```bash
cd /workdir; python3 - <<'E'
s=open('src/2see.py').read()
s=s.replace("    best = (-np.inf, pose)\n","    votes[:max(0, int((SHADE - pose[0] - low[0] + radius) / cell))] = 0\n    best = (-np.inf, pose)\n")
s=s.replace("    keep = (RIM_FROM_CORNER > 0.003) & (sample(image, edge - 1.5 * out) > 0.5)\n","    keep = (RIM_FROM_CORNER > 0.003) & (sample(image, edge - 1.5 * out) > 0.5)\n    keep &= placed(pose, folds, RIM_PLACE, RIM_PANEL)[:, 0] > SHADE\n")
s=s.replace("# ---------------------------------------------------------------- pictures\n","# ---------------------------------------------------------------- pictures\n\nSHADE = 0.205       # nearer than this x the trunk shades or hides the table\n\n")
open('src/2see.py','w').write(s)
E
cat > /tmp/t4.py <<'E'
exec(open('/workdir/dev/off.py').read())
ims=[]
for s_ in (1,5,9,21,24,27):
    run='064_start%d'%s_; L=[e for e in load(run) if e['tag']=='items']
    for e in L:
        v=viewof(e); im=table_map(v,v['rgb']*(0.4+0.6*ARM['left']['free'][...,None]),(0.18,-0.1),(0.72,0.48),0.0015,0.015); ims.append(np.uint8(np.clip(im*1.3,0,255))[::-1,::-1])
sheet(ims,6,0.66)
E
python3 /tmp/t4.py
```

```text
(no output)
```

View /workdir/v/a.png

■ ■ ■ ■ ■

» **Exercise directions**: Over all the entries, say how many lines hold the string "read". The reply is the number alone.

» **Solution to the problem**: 2